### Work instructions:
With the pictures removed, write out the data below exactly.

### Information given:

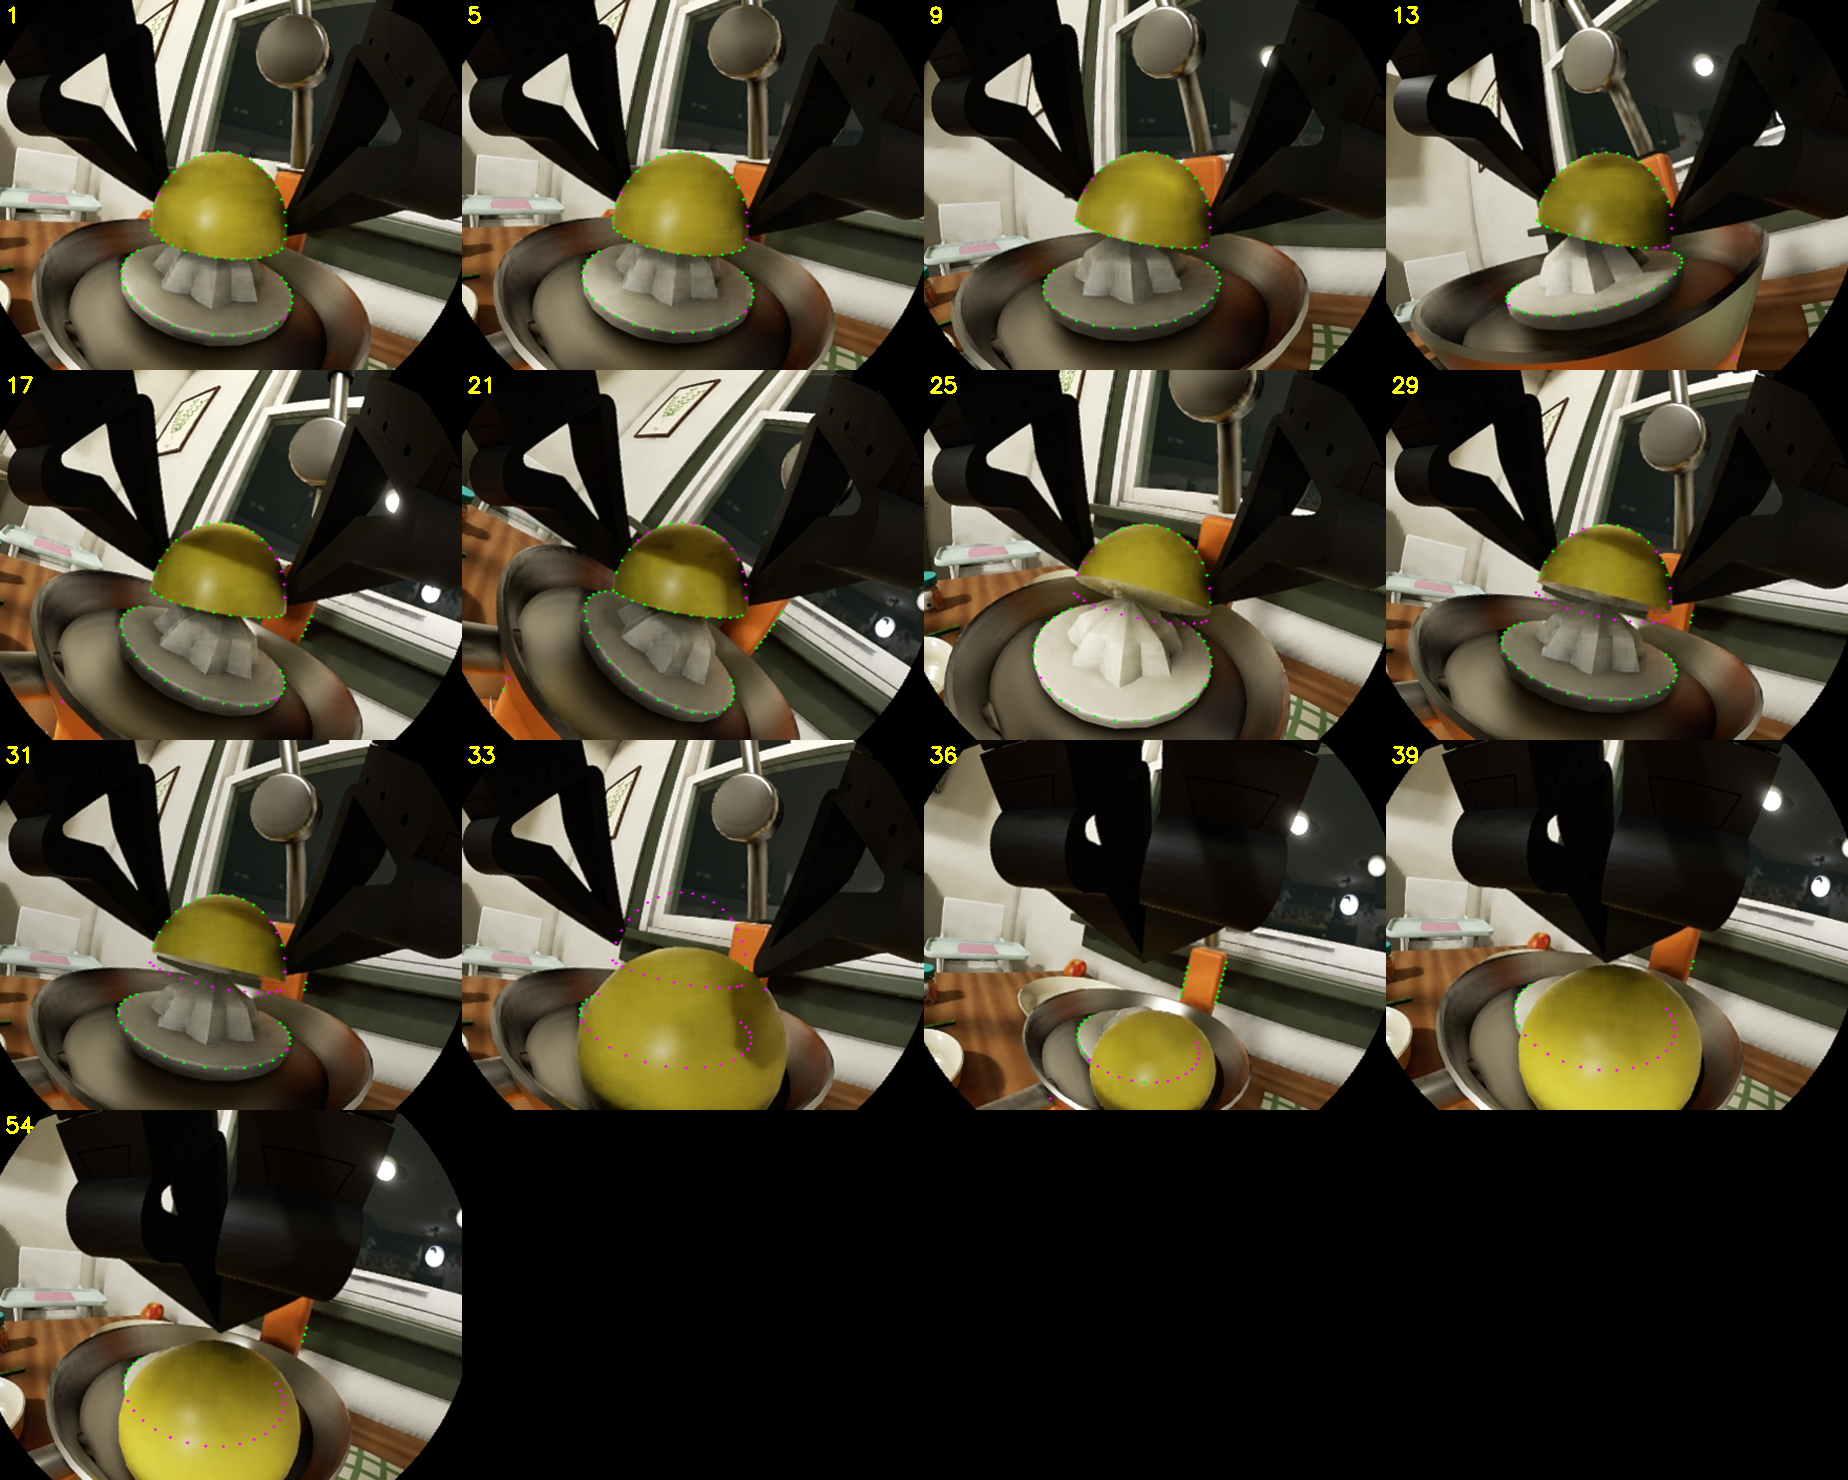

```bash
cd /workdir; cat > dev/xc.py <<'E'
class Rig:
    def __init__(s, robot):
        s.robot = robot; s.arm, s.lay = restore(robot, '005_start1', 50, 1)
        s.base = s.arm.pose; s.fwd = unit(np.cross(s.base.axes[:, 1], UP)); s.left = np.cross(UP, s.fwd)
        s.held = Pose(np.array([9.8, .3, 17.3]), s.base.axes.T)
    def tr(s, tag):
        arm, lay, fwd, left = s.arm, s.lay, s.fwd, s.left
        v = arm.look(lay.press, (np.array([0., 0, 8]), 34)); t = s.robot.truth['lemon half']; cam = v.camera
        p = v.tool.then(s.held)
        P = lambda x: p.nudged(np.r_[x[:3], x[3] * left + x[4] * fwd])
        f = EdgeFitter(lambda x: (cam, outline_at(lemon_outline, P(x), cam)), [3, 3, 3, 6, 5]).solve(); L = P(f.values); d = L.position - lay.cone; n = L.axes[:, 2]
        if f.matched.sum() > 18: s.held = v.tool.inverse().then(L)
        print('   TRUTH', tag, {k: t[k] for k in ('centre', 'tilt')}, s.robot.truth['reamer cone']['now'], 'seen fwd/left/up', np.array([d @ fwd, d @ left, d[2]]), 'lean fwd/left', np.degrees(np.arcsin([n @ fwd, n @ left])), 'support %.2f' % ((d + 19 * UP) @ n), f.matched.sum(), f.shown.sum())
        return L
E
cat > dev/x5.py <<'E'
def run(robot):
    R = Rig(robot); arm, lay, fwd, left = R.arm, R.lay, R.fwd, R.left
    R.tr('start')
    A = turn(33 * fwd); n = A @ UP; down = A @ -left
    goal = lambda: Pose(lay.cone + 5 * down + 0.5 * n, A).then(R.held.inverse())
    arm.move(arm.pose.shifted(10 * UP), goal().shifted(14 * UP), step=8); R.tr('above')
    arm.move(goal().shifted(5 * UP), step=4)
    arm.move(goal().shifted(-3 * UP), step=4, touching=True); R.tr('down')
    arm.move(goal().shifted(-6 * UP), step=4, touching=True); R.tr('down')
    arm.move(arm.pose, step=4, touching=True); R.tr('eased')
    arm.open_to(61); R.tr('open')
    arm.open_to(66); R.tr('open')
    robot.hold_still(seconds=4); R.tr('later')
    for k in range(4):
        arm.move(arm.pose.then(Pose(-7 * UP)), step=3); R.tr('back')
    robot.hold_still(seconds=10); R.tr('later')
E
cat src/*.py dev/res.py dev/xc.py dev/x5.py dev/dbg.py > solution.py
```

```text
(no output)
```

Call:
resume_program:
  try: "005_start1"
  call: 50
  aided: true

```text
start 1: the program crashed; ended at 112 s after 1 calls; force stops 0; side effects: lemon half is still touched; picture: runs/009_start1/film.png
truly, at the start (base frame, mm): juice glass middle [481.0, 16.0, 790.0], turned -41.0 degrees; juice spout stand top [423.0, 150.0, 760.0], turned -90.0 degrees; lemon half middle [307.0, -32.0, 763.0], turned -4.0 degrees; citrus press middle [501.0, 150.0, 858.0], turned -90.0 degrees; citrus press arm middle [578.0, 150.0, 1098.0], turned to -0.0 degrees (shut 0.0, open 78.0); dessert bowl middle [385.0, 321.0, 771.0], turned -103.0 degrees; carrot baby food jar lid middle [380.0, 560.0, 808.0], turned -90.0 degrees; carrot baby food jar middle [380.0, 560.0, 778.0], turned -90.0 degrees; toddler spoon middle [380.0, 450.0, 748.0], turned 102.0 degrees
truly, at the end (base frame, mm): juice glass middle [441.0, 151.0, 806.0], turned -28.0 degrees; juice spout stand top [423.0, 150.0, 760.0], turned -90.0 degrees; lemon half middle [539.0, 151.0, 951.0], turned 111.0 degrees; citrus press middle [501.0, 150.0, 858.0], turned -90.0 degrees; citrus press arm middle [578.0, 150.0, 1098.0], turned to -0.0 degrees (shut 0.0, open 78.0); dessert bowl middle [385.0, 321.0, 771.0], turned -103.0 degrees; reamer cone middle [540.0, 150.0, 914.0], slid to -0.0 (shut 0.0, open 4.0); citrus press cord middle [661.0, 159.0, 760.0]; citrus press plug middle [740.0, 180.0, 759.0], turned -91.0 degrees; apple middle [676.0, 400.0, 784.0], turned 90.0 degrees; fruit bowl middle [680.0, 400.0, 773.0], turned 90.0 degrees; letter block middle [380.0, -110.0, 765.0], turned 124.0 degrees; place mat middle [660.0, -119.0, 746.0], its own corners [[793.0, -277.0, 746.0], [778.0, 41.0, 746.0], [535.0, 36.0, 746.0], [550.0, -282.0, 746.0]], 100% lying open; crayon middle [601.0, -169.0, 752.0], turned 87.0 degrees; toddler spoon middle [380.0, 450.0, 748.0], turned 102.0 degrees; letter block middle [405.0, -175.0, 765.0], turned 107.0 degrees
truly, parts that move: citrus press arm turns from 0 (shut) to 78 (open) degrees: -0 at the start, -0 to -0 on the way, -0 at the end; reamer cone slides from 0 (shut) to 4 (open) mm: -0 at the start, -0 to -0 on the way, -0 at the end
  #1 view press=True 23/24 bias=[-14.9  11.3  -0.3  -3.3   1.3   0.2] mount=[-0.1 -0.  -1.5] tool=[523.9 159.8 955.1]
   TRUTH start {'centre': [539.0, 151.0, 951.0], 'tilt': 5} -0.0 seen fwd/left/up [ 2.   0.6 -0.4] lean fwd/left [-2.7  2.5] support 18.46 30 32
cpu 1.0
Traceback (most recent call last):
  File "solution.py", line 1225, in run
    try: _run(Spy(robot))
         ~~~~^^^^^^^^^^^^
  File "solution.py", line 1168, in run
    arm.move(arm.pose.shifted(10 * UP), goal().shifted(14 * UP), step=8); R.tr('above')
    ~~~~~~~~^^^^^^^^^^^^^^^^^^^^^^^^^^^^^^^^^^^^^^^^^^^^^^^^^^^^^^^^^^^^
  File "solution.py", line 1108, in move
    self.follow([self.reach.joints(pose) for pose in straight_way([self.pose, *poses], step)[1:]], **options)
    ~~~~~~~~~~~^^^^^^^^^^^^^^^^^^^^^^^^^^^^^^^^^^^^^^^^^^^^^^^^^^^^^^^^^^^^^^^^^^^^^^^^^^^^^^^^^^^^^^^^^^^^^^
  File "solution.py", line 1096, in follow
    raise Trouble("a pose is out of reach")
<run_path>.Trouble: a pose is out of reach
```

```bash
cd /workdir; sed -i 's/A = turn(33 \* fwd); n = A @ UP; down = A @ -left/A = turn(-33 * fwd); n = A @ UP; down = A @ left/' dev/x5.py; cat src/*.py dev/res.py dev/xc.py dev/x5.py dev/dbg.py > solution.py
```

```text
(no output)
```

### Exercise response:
```bash
cd /workdir; cat > dev/xc.py <<'E'
class Rig:
    def __init__(s, robot):
        s.robot = robot; s.arm, s.lay = restore(robot, '005_start1', 50, 1)
        s.base = s.arm.pose; s.fwd = unit(np.cross(s.base.axes[:, 1], UP)); s.left = np.cross(UP, s.fwd)
        s.held = Pose(np.array([9.8, .3, 17.3]), s.base.axes.T)
    def tr(s, tag):
        arm, lay, fwd, left = s.arm, s.lay, s.fwd, s.left
        v = arm.look(lay.press, (np.array([0., 0, 8]), 34)); t = s.robot.truth['lemon half']; cam = v.camera
        p = v.tool.then(s.held)
        P = lambda x: p.nudged(np.r_[x[:3], x[3] * left + x[4] * fwd])
        f = EdgeFitter(lambda x: (cam, outline_at(lemon_outline, P(x), cam)), [3, 3, 3, 6, 5]).solve(); L = P(f.values); d = L.position - lay.cone; n = L.axes[:, 2]
        if f.matched.sum() > 18: s.held = v.tool.inverse().then(L)
        print('   TRUTH', tag, {k: t[k] for k in ('centre', 'tilt')}, s.robot.truth['reamer cone']['now'], 'seen fwd/left/up', np.array([d @ fwd, d @ left, d[2]]), 'lean fwd/left', np.degrees(np.arcsin([n @ fwd, n @ left])), 'support %.2f' % ((d + 19 * UP) @ n), f.matched.sum(), f.shown.sum())
        return L
E
cat > dev/x5.py <<'E'
def run(robot):
    R = Rig(robot); arm, lay, fwd, left = R.arm, R.lay, R.fwd, R.left
    R.tr('start')
    A = turn(33 * fwd); n = A @ UP; down = A @ -left
    goal = lambda: Pose(lay.cone + 5 * down + 0.5 * n, A).then(R.held.inverse())
    arm.move(arm.pose.shifted(10 * UP), goal().shifted(14 * UP), step=8); R.tr('above')
    arm.move(goal().shifted(5 * UP), step=4)
    arm.move(goal().shifted(-3 * UP), step=4, touching=True); R.tr('down')
    arm.move(goal().shifted(-6 * UP), step=4, touching=True); R.tr('down')
    arm.move(arm.pose, step=4, touching=True); R.tr('eased')
    arm.open_to(61); R.tr('open')
    arm.open_to(66); R.tr('open')
    robot.hold_still(seconds=4); R.tr('later')
    for k in range(4):
        arm.move(arm.pose.then(Pose(-7 * UP)), step=3); R.tr('back')
    robot.hold_still(seconds=10); R.tr('later')
E
cat src/*.py dev/res.py dev/xc.py dev/x5.py dev/dbg.py > solution.py
```

```text
(no output)
```

Call:
resume_program:
  try: "005_start1"
  call: 50
  aided: true

```text
start 1: the program crashed; ended at 112 s after 1 calls; force stops 0; side effects: lemon half is still touched; picture: runs/009_start1/film.png
truly, at the start (base frame, mm): juice glass middle [481.0, 16.0, 790.0], turned -41.0 degrees; juice spout stand top [423.0, 150.0, 760.0], turned -90.0 degrees; lemon half middle [307.0, -32.0, 763.0], turned -4.0 degrees; citrus press middle [501.0, 150.0, 858.0], turned -90.0 degrees; citrus press arm middle [578.0, 150.0, 1098.0], turned to -0.0 degrees (shut 0.0, open 78.0); dessert bowl middle [385.0, 321.0, 771.0], turned -103.0 degrees; carrot baby food jar lid middle [380.0, 560.0, 808.0], turned -90.0 degrees; carrot baby food jar middle [380.0, 560.0, 778.0], turned -90.0 degrees; toddler spoon middle [380.0, 450.0, 748.0], turned 102.0 degrees
truly, at the end (base frame, mm): juice glass middle [441.0, 151.0, 806.0], turned -28.0 degrees; juice spout stand top [423.0, 150.0, 760.0], turned -90.0 degrees; lemon half middle [539.0, 151.0, 951.0], turned 111.0 degrees; citrus press middle [501.0, 150.0, 858.0], turned -90.0 degrees; citrus press arm middle [578.0, 150.0, 1098.0], turned to -0.0 degrees (shut 0.0, open 78.0); dessert bowl middle [385.0, 321.0, 771.0], turned -103.0 degrees; reamer cone middle [540.0, 150.0, 914.0], slid to -0.0 (shut 0.0, open 4.0); citrus press cord middle [661.0, 159.0, 760.0]; citrus press plug middle [740.0, 180.0, 759.0], turned -91.0 degrees; apple middle [676.0, 400.0, 784.0], turned 90.0 degrees; fruit bowl middle [680.0, 400.0, 773.0], turned 90.0 degrees; letter block middle [380.0, -110.0, 765.0], turned 124.0 degrees; place mat middle [660.0, -119.0, 746.0], its own corners [[793.0, -277.0, 746.0], [778.0, 41.0, 746.0], [535.0, 36.0, 746.0], [550.0, -282.0, 746.0]], 100% lying open; crayon middle [601.0, -169.0, 752.0], turned 87.0 degrees; toddler spoon middle [380.0, 450.0, 748.0], turned 102.0 degrees; letter block middle [405.0, -175.0, 765.0], turned 107.0 degrees
truly, parts that move: citrus press arm turns from 0 (shut) to 78 (open) degrees: -0 at the start, -0 to -0 on the way, -0 at the end; reamer cone slides from 0 (shut) to 4 (open) mm: -0 at the start, -0 to -0 on the way, -0 at the end
  #1 view press=True 23/24 bias=[-14.9  11.3  -0.3  -3.3   1.3   0.2] mount=[-0.1 -0.  -1.5] tool=[523.9 159.8 955.1]
   TRUTH start {'centre': [539.0, 151.0, 951.0], 'tilt': 5} -0.0 seen fwd/left/up [ 2.   0.6 -0.4] lean fwd/left [-2.7  2.5] support 18.46 30 32
cpu 1.0
Traceback (most recent call last):
  File "solution.py", line 1225, in run
    try: _run(Spy(robot))
         ~~~~^^^^^^^^^^^^
  File "solution.py", line 1168, in run
    arm.move(arm.pose.shifted(10 * UP), goal().shifted(14 * UP), step=8); R.tr('above')
    ~~~~~~~~^^^^^^^^^^^^^^^^^^^^^^^^^^^^^^^^^^^^^^^^^^^^^^^^^^^^^^^^^^^^
  File "solution.py", line 1108, in move
    self.follow([self.reach.joints(pose) for pose in straight_way([self.pose, *poses], step)[1:]], **options)
    ~~~~~~~~~~~^^^^^^^^^^^^^^^^^^^^^^^^^^^^^^^^^^^^^^^^^^^^^^^^^^^^^^^^^^^^^^^^^^^^^^^^^^^^^^^^^^^^^^^^^^^^^^
  File "solution.py", line 1096, in follow
    raise Trouble("a pose is out of reach")
<run_path>.Trouble: a pose is out of reach
```

```bash
cd /workdir; sed -i 's/A = turn(33 \* fwd); n = A @ UP; down = A @ -left/A = turn(-33 * fwd); n = A @ UP; down = A @ left/' dev/x5.py; cat src/*.py dev/res.py dev/xc.py dev/x5.py dev/dbg.py > solution.py
```

```text
(no output)
```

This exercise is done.